Прохор кивнул, а вот у жующих трофейные галеты спасённых Прохором, морды повытягивались.
- Матушка говорила, что меня споймают, лапаторию посадят, опыты будут делать, голову разрежут и у живого ковыряться будут.
У меня, отъявленного живодёра, мурашки по спине пробежали.
- Матушка твоя права. Дар твой очень нужен людям. Очень нужно построить машину, которая бы умела то же, что и ты, но машины такой не будет никогда. Поэтому, такие как ты - всегда в опасности. Как только пройдёт слух о чудесных исцелениях - за тобой придут. А потом за родными твоими. Когда с тобой опыты закончат ставить.
- Мне больше не лечить людей?
- Почему же нет? Нужно лечить, но так, чтобы никто не узнал, что это твоих рук дело.
- Как же это сделать?
- Это Ваня тебя научит. Он умеет так убивать людей, что никто не знает, кто именно это сделал.

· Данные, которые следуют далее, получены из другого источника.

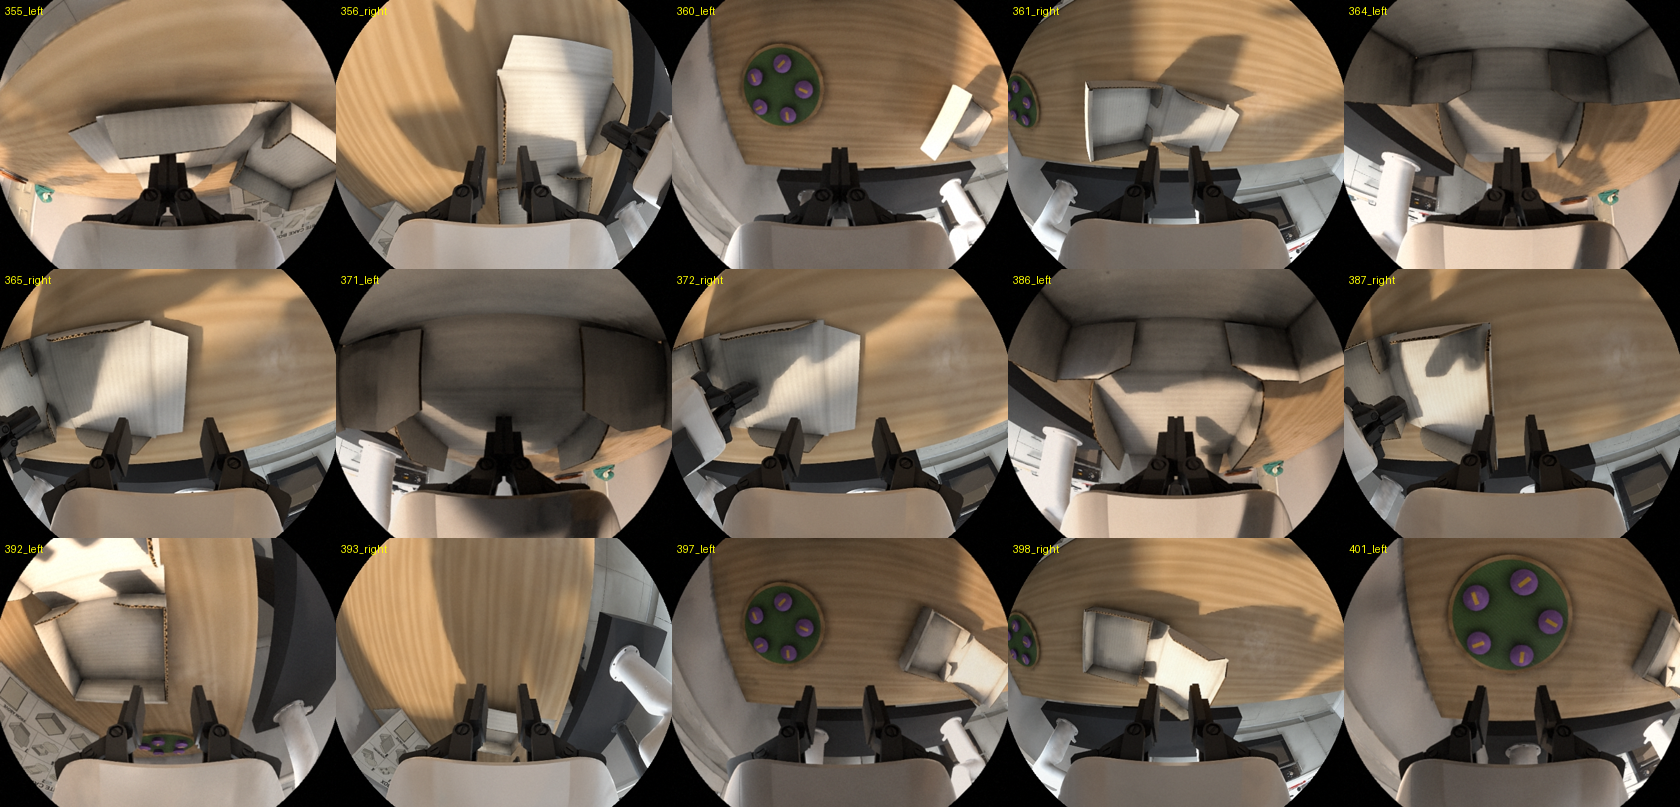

- Иваныч, хватит! Что ты опять?
- Второе, Прохор. То, что ты многих вылечил, им только во вред. Представь - ранение с них снимает судимость, они кровью искупили, полежат, полечатся, вернуться в обычную часть и будут воевать честными солдатами. Ты их вылечил, они опять идут в бой, погибают штрафниками - отступниками, родные остаются без пансиона. Кому хорошо? Я тебя, Прохор, научу обычной полевой медицине. Будешь ты обычный санитар. А в некоторых случаях - необычный. Только чудесное твоё вмешательство должно быть скрытным. Ты нам всем нужен здесь, Прохор, а не в исследовательском институте. Я понимаю, что это звучит эгоистично и цинично, но это правда. Никто не должен догадаться, что большой, красивый и очень сильный парень ещё и лечит наложением рук. Ты понимаешь, что я хочу сказать?
- Я понимаю, Виктор Ивановыч. Батя также говорил.
- А твой батя тоже умел как ты?
- Нет, он, как и вы, Виктор Ивановыч, защитник. Он жизнь отнимает, не может лечить.
- Эх, пообщаться бы с ним.
- Уже нет его. Я чувствую - ушёл он. Он так и не поправился. И матушка не помогла.
- А ты бы помог?
- Меня она и к людям-то и не подпускала с этим, - усмехнулся Прохор, - мал, говорит, людей править. На скотине учись.